2. Raman Enhancement of 2D Materials

This section will briefly introduce the Raman enhancement mechanism of 2D materials, including graphene, h-BN, and molybdenum disulfide (MoS2). Unlike EM enhancement mechanism of most metallic SERS substrates, Raman enhancement of 2D materials is due to chemical enhancement mechanism [26,33,37,38]. Chemical enhancement factor on metallic surface is usually low (~10–100) [39] compared with EM enhancement factor (~106–1011) [5,40,41]. From a broad perspective, chemical enhancement can be considered as modification of the Raman polarizability tensor of molecule upon its adsorption, which in turn enhances or quenches Raman signals of vibrational modes [42,43]. In normal Raman scattering process, molecules are excited by external light to a high-energy level (an intermediate virtual state), and then molecules relax to ground state and emit Raman scattered photons. If the energy of the intermediate virtual state happens to be the same as one of the real electronic levels in the molecule, this scattering process is called resonance Raman scattering, which will have higher scattering efficiency and enhanced Raman signal. Charge-transfer model is often employed to explain chemical enhancement mechanism when molecules are adsorbed on metallic surface. One scenario of charge-transfer mechanisms is that molecules and metal form a surface complex by chemical bonding, which may cause a substantial change in the intrinsic polarizability of the molecule. This new surface complex creates a new electronic state, which is in resonance with the laser and shows enhanced Raman signal. This charge transfer model is the so-called excited state charge transfer model [44]. 2D materials provide a superior platform to study the chemical enhancement mechanism, because they have no dangling bonds in vertical direction and have atomically flat surface, and thus offer a pure system for the study of chemical enhancement effect.
Graphene is the first 2D material used to enhance Raman signals of molecules [33]. Raman enhancement of pristine graphene is ascribed to the ground state charge transfer mechanism [28,37] instead of the aforementioned excited state charge transfer mechanism. In ground state charge transfer process, analyte molecules do not form chemical bond with SERS substrate necessarily, and charge transfer happens when the substrate and the molecules are in the ground state.

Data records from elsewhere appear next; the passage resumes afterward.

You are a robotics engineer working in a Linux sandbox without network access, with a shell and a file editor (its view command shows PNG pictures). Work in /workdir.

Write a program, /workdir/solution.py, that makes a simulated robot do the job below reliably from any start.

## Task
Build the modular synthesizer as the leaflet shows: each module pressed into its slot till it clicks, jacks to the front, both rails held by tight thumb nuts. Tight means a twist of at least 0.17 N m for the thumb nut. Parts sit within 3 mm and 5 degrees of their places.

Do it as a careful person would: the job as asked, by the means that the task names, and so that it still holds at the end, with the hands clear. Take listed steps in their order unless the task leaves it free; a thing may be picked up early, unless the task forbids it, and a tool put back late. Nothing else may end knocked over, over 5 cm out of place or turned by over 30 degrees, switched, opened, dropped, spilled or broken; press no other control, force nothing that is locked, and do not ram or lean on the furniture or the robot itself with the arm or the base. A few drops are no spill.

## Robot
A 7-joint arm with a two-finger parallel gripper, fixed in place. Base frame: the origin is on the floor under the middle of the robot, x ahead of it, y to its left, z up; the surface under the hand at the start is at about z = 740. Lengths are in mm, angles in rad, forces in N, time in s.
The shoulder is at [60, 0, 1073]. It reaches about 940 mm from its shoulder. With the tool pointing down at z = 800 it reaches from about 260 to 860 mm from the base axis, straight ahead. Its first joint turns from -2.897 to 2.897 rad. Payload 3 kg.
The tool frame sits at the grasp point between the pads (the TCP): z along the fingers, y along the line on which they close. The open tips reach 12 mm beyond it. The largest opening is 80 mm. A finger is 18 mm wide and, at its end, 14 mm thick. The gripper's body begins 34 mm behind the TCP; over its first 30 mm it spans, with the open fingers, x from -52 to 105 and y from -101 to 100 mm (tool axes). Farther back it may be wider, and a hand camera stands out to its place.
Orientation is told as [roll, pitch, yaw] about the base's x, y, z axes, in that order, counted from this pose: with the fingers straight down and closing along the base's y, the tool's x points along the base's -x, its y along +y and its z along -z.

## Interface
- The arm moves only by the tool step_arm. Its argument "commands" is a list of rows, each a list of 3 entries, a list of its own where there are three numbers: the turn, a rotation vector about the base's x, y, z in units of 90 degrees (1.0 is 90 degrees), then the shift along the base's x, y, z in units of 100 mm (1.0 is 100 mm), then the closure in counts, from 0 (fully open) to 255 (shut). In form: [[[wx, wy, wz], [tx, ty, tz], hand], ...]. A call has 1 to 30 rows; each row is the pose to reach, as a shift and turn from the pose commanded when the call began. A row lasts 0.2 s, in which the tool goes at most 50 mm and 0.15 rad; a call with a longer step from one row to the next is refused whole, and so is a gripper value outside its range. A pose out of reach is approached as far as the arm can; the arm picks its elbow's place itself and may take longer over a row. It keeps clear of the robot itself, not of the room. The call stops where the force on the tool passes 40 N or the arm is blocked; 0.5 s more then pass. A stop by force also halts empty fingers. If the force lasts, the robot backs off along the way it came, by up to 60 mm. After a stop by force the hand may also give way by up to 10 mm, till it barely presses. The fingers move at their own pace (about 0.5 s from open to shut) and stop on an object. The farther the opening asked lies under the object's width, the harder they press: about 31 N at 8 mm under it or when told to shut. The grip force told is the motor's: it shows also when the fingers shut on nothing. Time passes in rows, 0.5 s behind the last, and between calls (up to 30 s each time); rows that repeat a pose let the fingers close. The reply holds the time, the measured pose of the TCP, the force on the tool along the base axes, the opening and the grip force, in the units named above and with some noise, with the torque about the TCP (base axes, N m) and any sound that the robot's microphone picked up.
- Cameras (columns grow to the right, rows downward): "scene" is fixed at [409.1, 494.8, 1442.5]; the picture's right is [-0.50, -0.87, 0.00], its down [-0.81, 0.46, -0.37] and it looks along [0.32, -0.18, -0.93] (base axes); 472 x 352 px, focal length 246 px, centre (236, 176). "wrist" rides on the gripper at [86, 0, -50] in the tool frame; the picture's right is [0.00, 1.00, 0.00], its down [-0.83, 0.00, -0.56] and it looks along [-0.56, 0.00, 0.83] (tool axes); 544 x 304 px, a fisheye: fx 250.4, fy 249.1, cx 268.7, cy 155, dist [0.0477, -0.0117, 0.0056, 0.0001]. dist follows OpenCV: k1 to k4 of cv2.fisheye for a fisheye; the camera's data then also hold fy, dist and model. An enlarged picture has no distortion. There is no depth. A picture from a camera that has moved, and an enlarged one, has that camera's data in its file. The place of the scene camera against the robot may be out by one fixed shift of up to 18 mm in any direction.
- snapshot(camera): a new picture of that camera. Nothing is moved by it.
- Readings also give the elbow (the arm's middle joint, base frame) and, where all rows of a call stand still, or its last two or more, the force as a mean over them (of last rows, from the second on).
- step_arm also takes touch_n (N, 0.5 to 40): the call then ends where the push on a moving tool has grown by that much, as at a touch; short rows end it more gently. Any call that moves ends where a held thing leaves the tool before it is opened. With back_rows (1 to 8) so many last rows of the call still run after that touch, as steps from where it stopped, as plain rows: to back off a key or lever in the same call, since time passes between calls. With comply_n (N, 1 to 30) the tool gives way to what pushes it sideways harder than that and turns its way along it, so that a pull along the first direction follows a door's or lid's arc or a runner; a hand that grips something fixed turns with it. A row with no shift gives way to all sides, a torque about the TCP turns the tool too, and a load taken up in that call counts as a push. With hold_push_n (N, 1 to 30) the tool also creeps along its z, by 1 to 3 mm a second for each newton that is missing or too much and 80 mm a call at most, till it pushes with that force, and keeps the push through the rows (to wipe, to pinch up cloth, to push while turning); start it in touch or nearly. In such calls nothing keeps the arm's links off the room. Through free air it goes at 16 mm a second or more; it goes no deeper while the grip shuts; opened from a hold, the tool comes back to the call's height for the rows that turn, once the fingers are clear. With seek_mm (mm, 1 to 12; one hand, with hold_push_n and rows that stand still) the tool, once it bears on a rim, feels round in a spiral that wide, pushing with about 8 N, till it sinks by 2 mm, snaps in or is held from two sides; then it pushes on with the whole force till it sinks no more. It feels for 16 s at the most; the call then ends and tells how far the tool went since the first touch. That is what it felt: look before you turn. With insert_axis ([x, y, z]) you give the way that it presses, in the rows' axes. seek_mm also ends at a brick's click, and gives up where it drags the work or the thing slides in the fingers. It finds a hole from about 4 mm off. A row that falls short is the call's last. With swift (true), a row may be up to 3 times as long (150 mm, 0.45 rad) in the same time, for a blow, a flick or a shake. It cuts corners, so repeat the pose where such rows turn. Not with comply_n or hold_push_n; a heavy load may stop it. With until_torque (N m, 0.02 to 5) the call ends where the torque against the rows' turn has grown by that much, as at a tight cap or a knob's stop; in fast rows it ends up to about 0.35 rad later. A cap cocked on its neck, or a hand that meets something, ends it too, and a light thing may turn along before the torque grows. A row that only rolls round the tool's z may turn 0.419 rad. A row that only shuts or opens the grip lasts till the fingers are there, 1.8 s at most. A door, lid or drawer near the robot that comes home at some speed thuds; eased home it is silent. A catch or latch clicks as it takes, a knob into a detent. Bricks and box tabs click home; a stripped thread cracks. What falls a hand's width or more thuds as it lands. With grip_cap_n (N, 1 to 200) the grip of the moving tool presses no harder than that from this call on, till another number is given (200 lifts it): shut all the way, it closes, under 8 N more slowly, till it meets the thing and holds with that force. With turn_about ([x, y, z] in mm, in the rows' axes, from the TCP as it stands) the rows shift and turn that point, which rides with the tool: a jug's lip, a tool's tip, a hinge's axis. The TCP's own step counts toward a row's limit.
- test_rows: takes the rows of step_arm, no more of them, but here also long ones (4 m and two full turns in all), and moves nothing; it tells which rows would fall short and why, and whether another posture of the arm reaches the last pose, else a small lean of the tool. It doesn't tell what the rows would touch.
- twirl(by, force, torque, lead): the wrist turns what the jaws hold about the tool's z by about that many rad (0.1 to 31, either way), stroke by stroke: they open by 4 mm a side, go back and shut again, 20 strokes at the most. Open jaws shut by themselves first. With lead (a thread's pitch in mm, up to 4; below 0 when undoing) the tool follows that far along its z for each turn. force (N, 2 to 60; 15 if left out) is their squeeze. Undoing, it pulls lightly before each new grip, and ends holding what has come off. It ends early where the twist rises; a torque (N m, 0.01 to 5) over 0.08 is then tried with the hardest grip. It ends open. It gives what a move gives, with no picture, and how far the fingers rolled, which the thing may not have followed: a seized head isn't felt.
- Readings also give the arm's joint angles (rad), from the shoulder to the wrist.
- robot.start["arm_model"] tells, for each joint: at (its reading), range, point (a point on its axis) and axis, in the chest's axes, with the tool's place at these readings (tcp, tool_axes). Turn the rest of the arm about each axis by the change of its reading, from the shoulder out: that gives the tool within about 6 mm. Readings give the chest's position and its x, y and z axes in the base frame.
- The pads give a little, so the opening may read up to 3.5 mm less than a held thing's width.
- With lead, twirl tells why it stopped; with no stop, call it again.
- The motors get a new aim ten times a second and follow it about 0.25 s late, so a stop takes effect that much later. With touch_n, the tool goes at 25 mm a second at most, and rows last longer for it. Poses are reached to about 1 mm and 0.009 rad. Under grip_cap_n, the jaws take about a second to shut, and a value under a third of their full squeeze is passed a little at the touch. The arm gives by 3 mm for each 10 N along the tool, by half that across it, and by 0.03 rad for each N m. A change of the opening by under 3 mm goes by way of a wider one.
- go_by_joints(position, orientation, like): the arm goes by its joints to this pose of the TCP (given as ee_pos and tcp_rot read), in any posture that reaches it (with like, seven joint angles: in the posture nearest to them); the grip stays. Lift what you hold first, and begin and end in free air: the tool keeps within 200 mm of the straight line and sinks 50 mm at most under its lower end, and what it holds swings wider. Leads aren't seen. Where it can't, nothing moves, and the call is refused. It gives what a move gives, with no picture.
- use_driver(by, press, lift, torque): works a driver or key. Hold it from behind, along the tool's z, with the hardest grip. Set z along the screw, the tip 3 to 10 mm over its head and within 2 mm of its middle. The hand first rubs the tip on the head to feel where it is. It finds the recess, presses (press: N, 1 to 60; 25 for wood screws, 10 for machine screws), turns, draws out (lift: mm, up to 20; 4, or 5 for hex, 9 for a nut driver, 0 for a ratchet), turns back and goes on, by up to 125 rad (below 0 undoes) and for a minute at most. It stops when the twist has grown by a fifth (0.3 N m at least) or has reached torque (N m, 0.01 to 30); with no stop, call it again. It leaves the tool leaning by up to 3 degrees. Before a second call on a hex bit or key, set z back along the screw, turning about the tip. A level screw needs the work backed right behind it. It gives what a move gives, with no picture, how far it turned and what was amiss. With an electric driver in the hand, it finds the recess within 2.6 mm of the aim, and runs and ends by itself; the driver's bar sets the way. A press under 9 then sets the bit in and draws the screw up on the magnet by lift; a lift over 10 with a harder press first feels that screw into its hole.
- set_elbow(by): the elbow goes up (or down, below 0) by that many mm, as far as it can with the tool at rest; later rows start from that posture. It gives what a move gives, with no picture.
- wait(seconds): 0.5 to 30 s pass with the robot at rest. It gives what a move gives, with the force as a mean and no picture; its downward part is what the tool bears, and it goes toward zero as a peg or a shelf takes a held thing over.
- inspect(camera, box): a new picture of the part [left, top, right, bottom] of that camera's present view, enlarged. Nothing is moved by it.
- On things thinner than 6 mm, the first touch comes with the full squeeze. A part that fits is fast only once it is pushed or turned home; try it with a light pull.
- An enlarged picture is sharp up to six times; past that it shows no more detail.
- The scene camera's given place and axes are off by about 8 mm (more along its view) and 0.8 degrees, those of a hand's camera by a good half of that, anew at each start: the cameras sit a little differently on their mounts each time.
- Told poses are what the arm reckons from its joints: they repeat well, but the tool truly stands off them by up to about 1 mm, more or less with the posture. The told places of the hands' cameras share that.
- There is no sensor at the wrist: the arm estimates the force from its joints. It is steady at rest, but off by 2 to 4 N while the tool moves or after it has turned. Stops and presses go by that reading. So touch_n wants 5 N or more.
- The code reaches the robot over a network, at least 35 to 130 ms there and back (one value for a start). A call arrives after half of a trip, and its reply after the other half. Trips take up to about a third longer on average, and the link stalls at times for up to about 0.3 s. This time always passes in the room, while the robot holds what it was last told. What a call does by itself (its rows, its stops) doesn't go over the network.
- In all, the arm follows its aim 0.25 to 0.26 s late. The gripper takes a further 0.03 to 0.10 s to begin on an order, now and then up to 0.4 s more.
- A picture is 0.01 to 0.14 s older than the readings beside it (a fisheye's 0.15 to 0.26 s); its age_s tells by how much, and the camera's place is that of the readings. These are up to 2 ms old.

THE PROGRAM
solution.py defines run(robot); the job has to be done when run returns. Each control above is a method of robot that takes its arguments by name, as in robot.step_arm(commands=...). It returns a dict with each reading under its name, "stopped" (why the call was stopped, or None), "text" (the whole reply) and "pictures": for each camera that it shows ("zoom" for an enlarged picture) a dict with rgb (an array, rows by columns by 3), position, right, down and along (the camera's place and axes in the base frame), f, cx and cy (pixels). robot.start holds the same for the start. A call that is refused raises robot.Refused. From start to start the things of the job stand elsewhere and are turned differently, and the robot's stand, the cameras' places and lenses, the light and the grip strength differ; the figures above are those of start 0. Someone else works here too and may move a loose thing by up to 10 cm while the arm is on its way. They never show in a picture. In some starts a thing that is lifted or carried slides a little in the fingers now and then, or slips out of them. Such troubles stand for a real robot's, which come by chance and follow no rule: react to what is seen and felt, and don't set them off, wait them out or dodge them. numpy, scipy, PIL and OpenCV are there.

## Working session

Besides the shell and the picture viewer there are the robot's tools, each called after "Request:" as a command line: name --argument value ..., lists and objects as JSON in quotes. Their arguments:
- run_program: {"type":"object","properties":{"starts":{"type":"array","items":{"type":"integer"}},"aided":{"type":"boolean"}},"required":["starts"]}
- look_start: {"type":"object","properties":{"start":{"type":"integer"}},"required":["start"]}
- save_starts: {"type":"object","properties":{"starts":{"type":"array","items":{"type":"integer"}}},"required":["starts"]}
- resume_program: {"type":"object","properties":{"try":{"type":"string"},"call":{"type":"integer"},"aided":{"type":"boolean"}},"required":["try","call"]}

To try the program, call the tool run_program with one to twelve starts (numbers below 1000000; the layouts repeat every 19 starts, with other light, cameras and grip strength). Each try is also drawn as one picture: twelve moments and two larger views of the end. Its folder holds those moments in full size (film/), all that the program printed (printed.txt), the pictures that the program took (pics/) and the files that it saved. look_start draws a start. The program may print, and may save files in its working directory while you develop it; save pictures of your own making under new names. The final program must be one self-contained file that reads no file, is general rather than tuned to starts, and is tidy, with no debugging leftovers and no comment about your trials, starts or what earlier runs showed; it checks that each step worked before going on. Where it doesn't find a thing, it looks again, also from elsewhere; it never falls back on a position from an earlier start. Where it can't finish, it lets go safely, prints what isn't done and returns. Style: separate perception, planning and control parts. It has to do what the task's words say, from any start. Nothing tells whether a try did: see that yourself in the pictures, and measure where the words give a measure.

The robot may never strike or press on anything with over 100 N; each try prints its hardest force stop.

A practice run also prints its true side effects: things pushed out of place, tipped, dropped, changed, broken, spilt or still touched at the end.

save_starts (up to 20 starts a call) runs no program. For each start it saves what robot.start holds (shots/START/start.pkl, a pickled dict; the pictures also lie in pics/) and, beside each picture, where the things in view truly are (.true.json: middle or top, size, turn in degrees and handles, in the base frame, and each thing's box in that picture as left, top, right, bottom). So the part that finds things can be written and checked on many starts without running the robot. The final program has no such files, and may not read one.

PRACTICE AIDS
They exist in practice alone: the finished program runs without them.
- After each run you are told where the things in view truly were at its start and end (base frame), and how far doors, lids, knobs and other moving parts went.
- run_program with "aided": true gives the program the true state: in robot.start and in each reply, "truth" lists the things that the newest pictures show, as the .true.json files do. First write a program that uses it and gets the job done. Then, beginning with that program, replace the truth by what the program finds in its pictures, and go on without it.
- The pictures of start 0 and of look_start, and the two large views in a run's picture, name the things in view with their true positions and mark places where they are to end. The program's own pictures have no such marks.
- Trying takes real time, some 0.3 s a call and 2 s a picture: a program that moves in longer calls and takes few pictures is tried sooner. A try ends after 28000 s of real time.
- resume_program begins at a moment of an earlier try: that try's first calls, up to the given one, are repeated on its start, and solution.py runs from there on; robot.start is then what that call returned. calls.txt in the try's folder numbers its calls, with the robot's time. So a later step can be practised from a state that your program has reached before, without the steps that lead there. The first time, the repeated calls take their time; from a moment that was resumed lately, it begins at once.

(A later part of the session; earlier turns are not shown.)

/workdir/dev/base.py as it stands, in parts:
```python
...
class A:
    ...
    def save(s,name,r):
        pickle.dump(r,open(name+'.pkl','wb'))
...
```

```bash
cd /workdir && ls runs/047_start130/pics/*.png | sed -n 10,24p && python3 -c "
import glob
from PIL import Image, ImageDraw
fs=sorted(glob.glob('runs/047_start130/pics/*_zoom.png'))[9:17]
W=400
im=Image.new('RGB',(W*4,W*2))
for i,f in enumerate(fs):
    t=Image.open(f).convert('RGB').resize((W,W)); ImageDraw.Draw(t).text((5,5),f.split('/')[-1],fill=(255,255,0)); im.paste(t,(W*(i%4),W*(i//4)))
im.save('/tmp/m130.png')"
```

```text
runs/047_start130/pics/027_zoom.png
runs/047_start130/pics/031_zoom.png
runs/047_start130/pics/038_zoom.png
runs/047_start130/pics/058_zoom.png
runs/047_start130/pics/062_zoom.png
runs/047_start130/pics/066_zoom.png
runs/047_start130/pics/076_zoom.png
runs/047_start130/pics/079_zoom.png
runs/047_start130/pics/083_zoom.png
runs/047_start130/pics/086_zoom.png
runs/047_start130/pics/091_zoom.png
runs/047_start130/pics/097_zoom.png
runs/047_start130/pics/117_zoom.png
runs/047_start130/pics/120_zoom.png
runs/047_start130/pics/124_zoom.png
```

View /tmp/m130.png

The charge transfer between molecules and graphene is a physical interaction instead of chemical bonding formation, and thus causes minor change in analytes’ electronic distribution. Ground-state charge transfer can easily happen between graphene and molecules adsorbed on its surface because of graphene’s two unique features: abundant π electrons on its surface and continuous energy band. Figure 1a shows the proposed ground state charge-transfer process between a dye molecule and graphene. In this process, the graphene electrons involvement in the Raman scattered process can enhance the electron−phonon coupling and thus induce the enhancement of the Raman signals [37]. It has been found that graphene Raman enhancement is vibration-mode dependent. The vibrational mode involving the lone pair or π electrons, which has stronger coupling with graphene, has highest Raman enhancement [29,45]. A more in-depth explanation of graphene-based surface enhancement scattering (GERS) has been given in [37].
h-BN and MoS2 are other two kinds of 2D materials with different electronic and optical properties from graphene. h-BN is highly polarized and insulating with a large band gap of 5.9 eV [46]. CuPc molecule Raman signal is found to be enhanced by h-BN substrate. One proposed Raman enhancement mechanism of h-BN is the interface dipole interaction with analyte molecules, which causes symmetry-related perturbation in the CuPc molecule [26]. In addition, the Raman enhancement factor does not depend on the h-BN layer thickness, because the distribution of the intensity is uniform no matter how thick the h-BN flake is. Atomic layer thin MoS2 is semiconductor and also has a polar bond [47]. For MoS2, both the charge transfer and interface dipole interaction contribute to the Raman enhancement, but both contributions are much weaker compared with graphene and h-BN, respectively. The Raman enhancement of MoS2 is not as obvious as that of graphene and h-BN, as shown in Figure 1b.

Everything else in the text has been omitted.